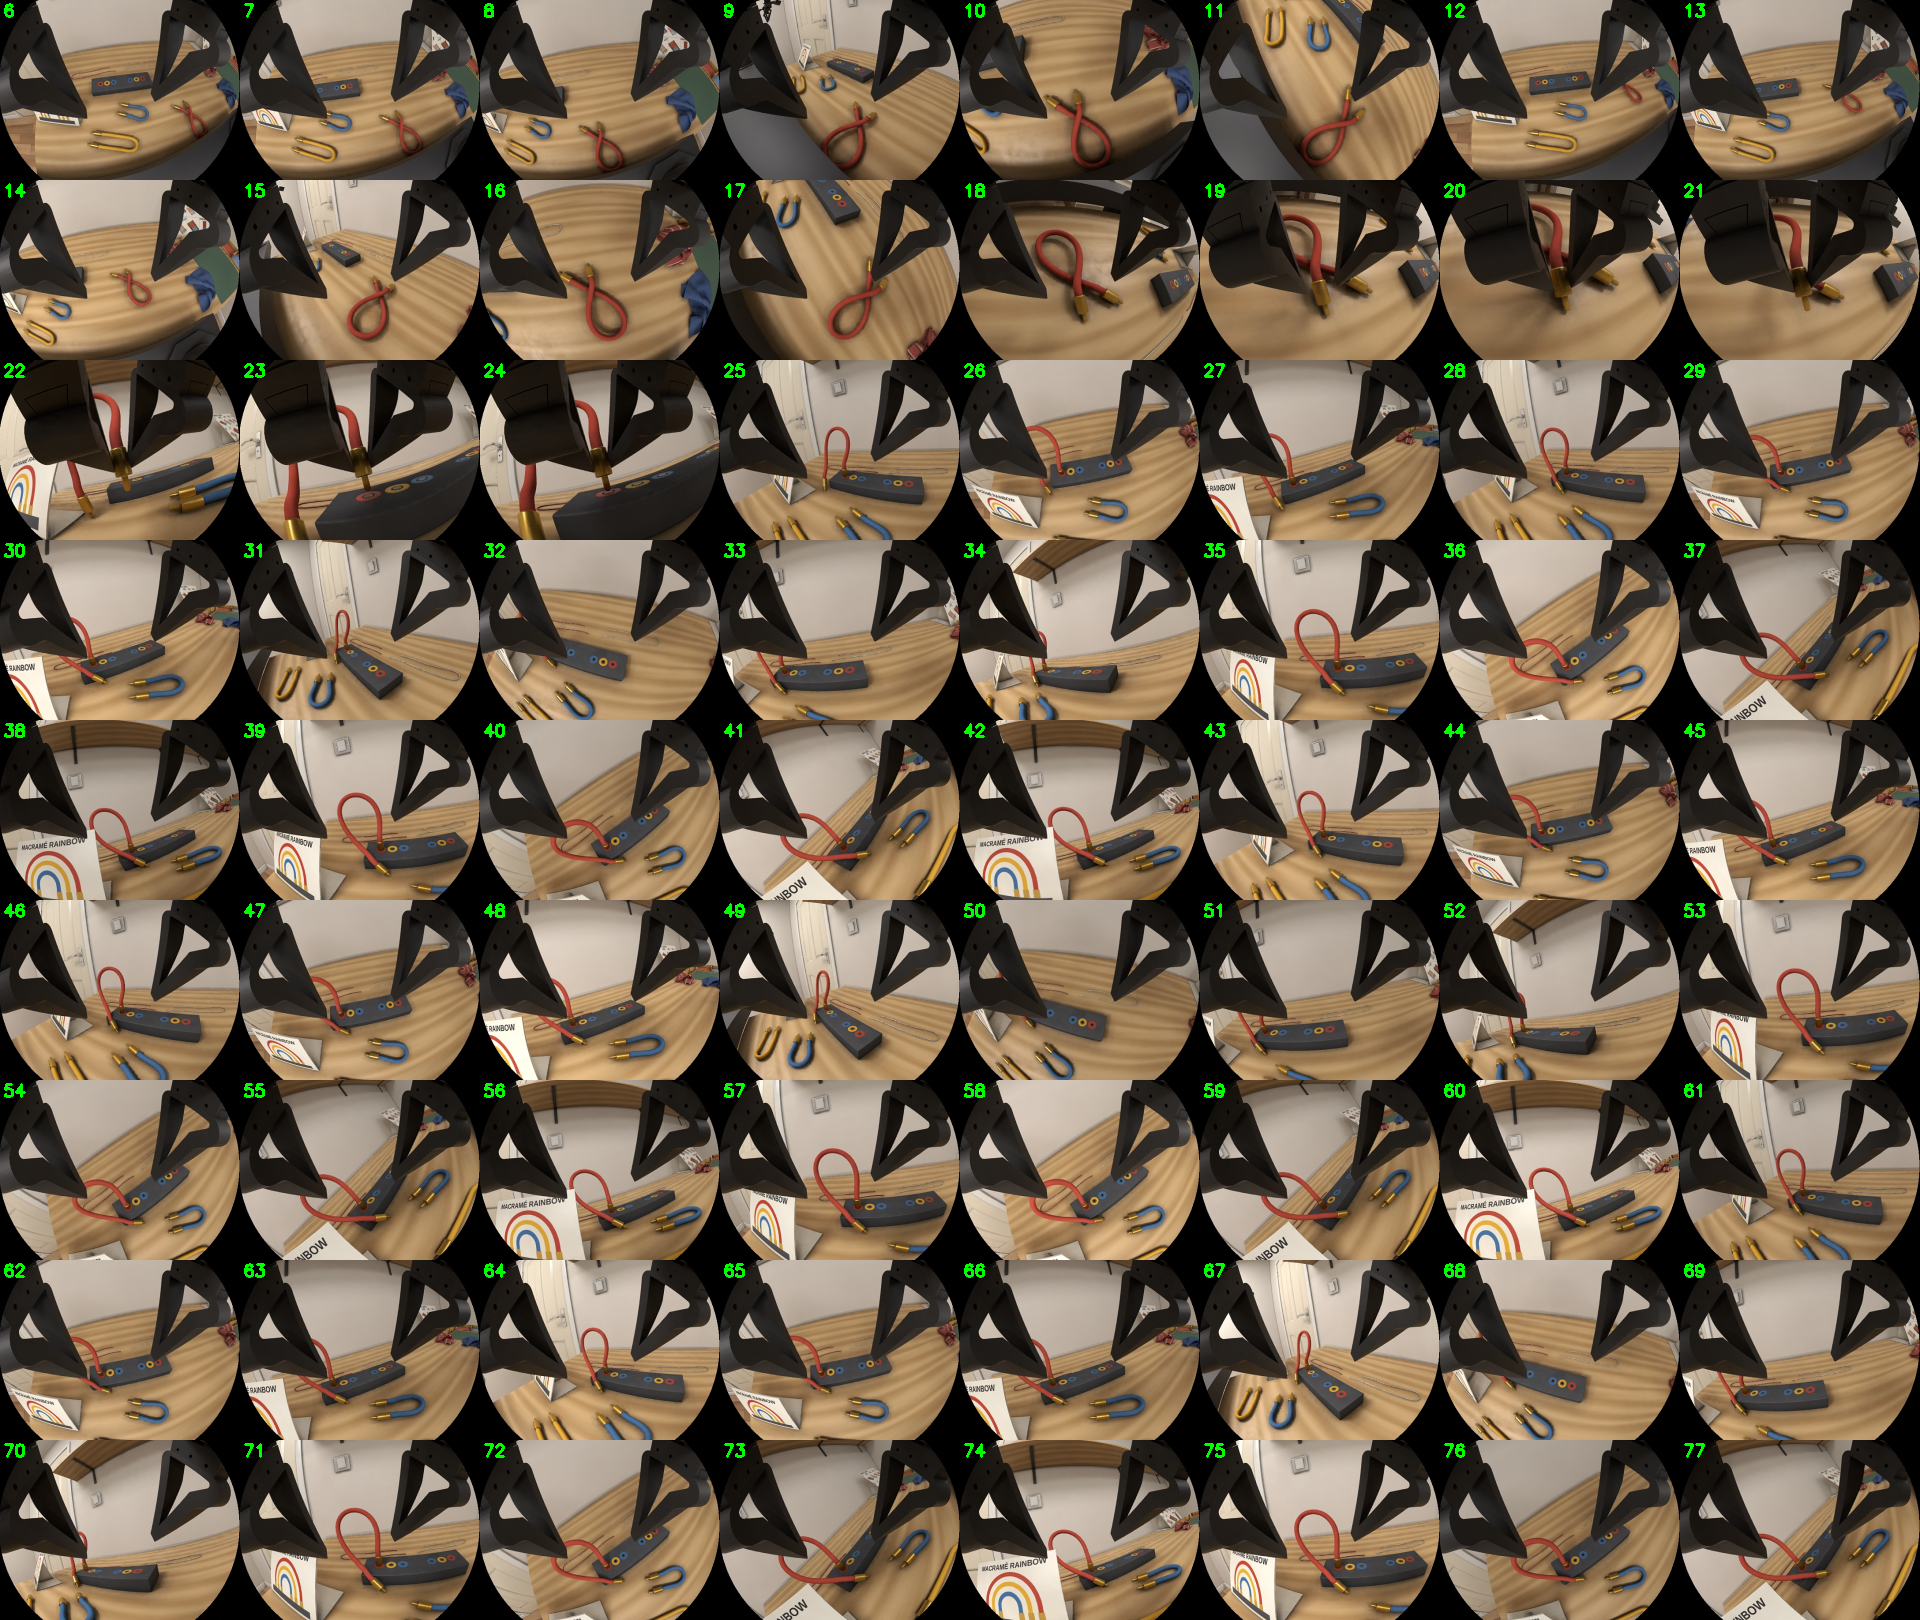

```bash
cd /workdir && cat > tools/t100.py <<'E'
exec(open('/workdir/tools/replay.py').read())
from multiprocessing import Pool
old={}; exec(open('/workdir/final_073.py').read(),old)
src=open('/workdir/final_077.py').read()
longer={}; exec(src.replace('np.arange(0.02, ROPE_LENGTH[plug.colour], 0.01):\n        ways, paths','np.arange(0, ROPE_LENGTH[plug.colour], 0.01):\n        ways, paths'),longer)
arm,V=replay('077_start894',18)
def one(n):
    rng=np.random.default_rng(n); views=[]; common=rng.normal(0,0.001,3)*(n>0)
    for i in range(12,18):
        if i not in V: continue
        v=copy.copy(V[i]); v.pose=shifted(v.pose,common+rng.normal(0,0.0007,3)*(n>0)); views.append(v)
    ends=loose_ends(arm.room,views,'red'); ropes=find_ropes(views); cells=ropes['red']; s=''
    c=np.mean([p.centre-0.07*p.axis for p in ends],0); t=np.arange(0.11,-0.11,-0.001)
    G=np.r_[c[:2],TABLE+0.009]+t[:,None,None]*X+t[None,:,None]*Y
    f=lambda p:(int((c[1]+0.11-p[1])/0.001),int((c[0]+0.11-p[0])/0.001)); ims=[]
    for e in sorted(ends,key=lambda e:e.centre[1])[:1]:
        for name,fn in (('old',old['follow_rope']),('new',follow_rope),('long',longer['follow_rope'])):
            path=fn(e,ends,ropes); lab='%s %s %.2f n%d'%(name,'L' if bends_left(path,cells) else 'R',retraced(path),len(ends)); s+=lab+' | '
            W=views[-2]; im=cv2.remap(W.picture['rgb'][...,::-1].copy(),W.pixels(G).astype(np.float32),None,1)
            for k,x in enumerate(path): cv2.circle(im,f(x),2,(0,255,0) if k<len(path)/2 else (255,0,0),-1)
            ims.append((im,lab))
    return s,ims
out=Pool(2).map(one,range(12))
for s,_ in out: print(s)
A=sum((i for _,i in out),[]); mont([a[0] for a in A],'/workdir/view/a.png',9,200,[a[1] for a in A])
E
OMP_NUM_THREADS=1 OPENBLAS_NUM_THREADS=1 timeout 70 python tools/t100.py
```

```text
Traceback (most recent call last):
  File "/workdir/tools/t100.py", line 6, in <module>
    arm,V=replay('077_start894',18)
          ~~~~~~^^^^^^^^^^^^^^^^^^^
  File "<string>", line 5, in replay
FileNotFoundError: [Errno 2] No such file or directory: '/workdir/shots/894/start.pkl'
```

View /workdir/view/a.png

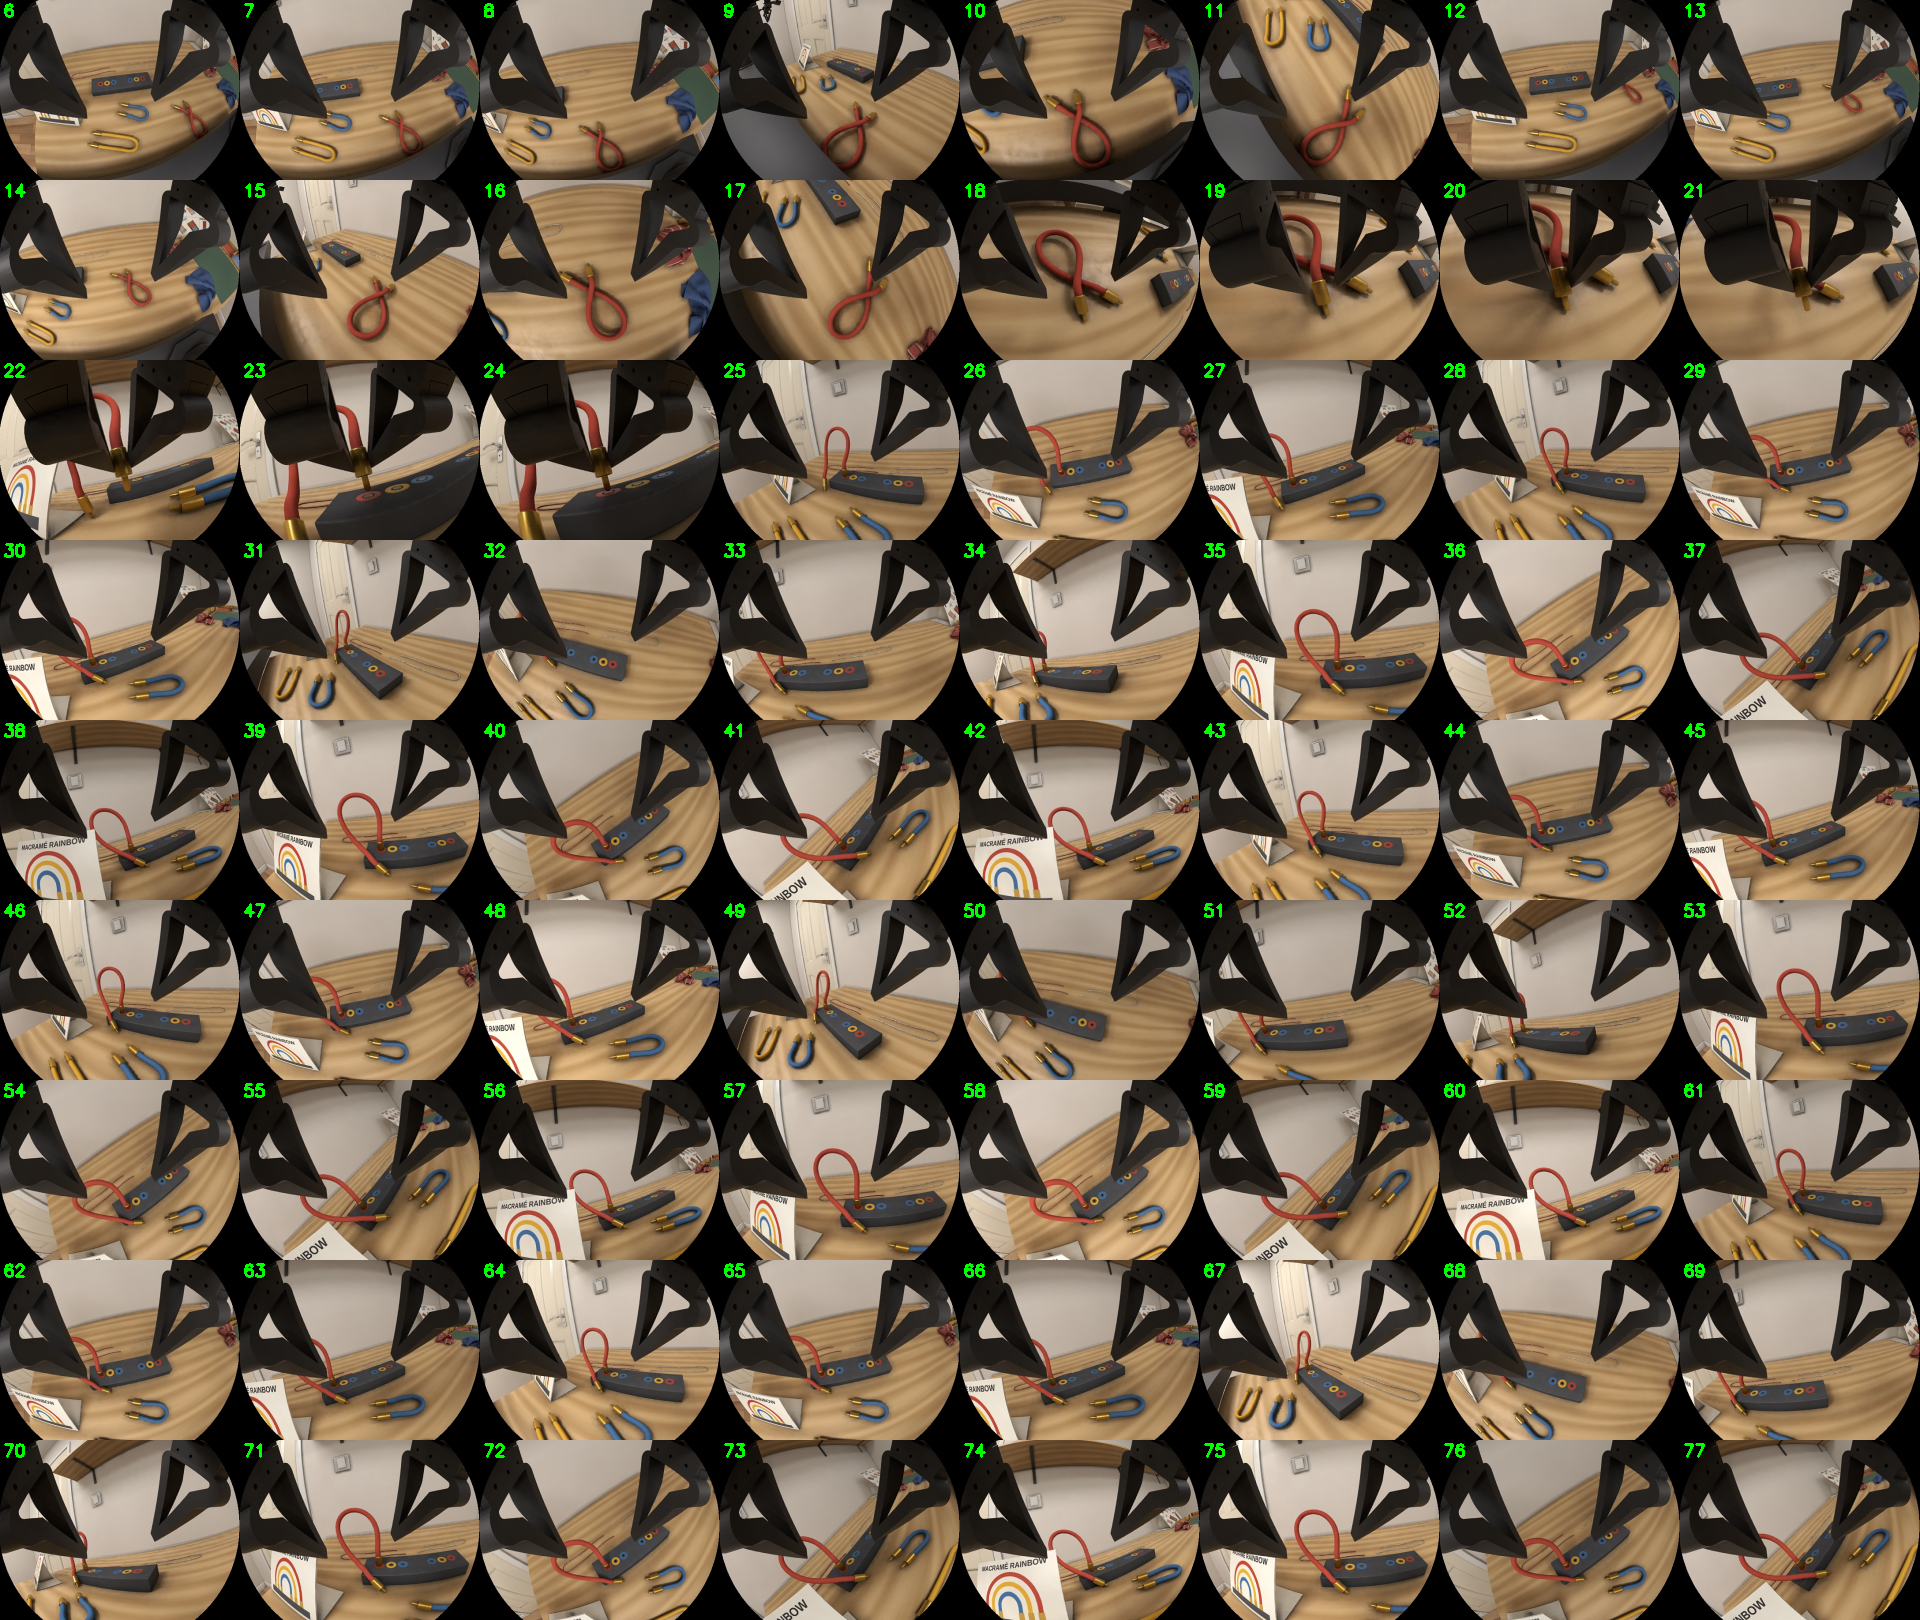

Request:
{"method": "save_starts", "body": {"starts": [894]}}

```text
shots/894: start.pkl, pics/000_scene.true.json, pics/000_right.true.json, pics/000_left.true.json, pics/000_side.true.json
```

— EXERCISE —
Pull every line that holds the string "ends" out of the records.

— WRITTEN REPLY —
    ends=loose_ends(arm.room,views,'red'); ropes=find_ropes(views); cells=ropes['red']; s=''
    c=np.mean([p.centre-0.07*p.axis for p in ends],0); t=np.arange(0.11,-0.11,-0.001)
    for e in sorted(ends,key=lambda e:e.centre[1])[:1]:
            path=fn(e,ends,ropes); lab='%s %s %.2f n%d'%(name,'L' if bends_left(path,cells) else 'R',retraced(path),len(ends)); s+=lab+' | '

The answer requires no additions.